M. N. Gaze, MRCP (UK), FRCR C. G. Kelly, MRCP (UK), FRCR P. R. C. Dunlop, MD, FRCR * A. T. Redpath, BSc, PhD G. R. Kerr, MSc and V. J. Cowie, MD, FRCR

Department of Clinical Oncology, Western General Hospital, Edinburgh EH4 2XU, UK

All patients with FIGO Stage IB cervical cancer registered with the Department of Clinical Oncology at the Western General Hospital, Edinburgh, during the 6 years from 1979 to 1984 have been reviewed, as part of a continuing programme of clinical audit. Of the 140 patients with Stage IB disease, 68 (49%) were treated by primary surgery of whom 44 (31%) also received adjuvant radiotherapy. Radical radiotherapy was the definitive treatment for 69 patients (49%). Three patients (2%) were not treated with curative intent. The crude 5-year survival rate for all cases was 72% and the cause-specific 5-year survival rate was 78%. Local tumour control at 5 years was 72%. There was no significant difference in outcome between the surgically treated and irradiated groups of patients.
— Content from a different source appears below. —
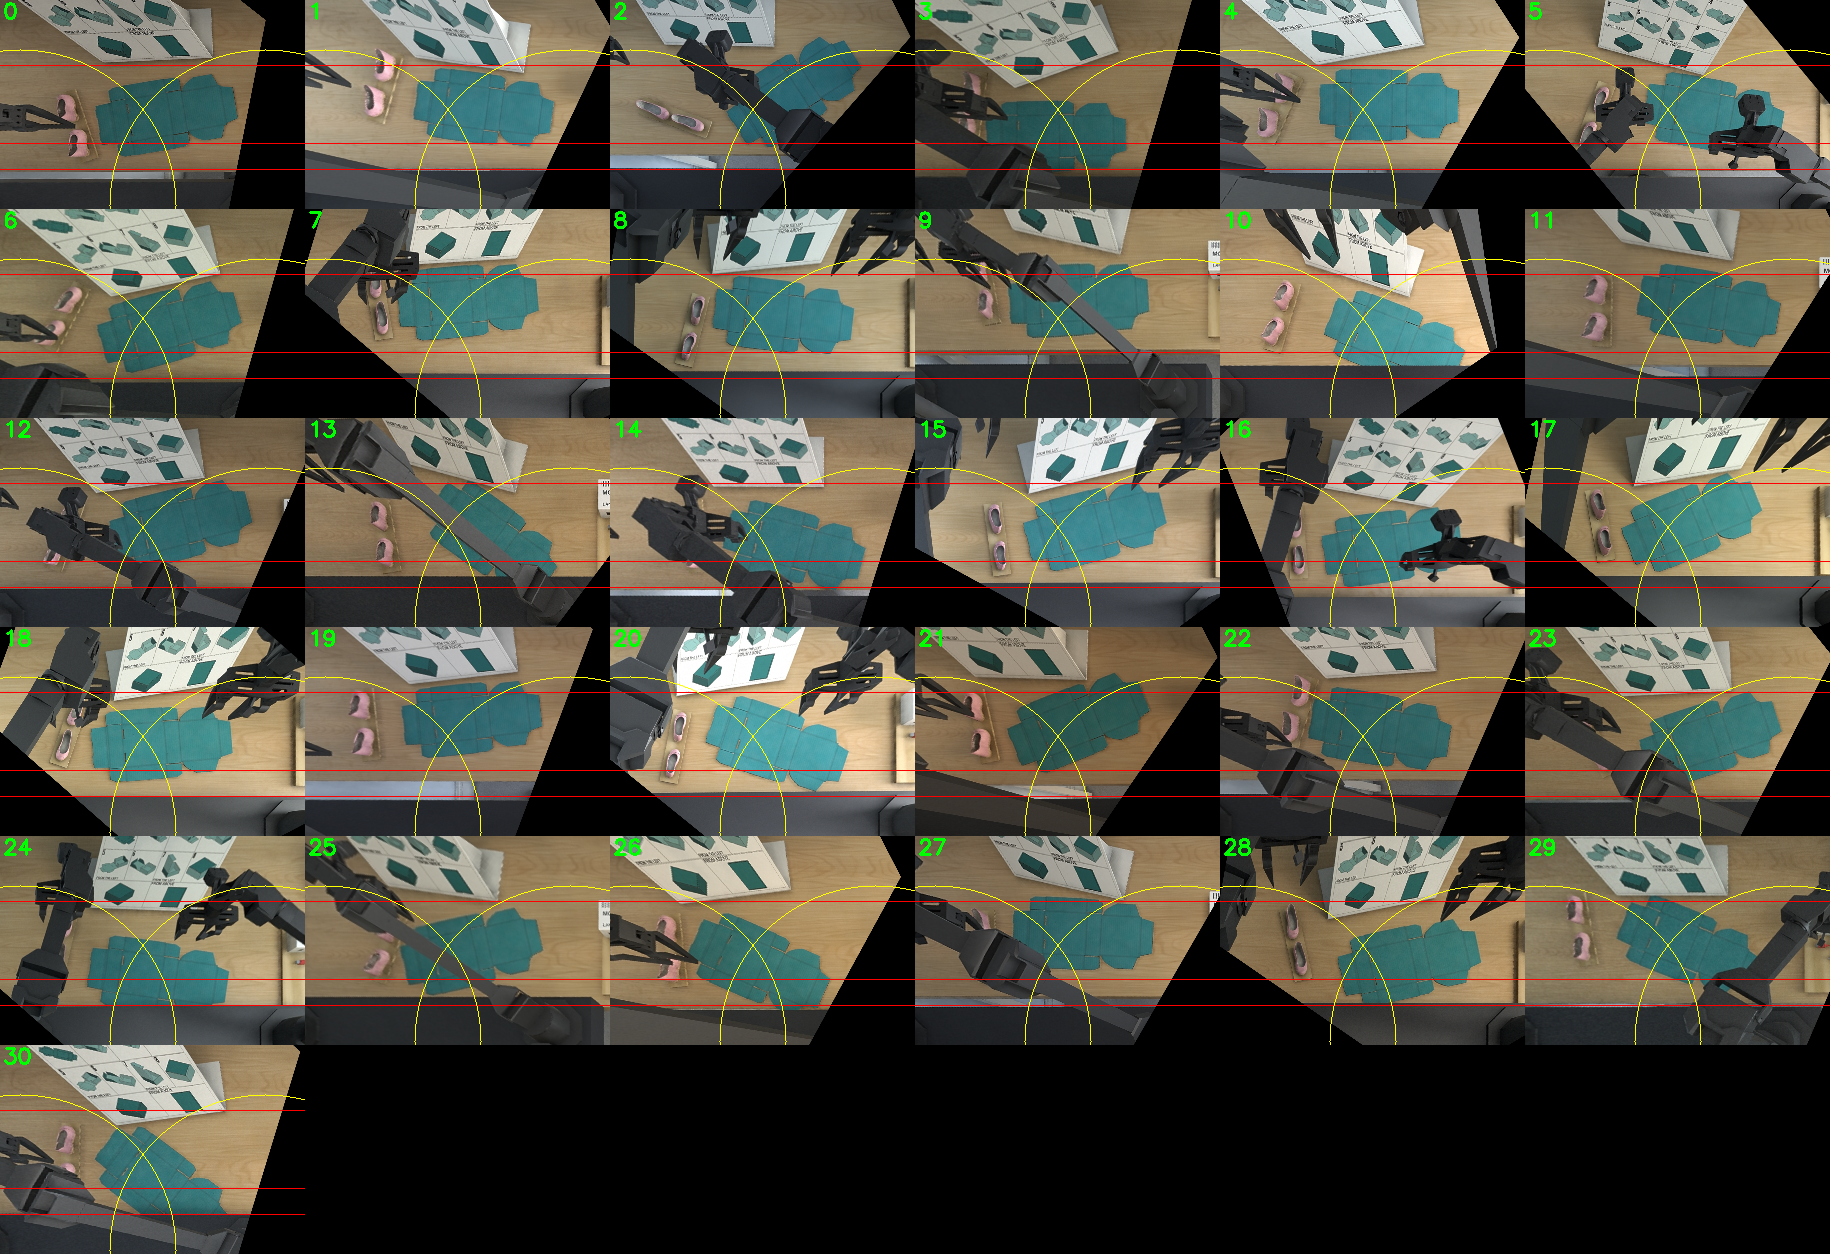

Age, histology and nodal status did not influence outcome. Irradiated patients with bulky tumours fared significantly worse than the other patients who received radical radiotherapy. Multivariate analysis of all patients revealed no significant independent prognostic variables. Primary surgery appears to confer no benefit over radical radiotherapy in terms of either survival or local control. Treatment-related late bladder and bowel morbidity was, however, significantly worse in irradiated patients.

Key Words: Cervical carcinoma • Clinical audit • Radiotherapy • Surgery • Treatment-related morbidity

* Present address: Department of Radiotherapy and Oncology, South Cleveland Hospital, Marton Road, Middlesbrough, Cleveland TS4 3BW, UK.

Received for publication January 2, 1992. Accepted for publication May 6, 1992.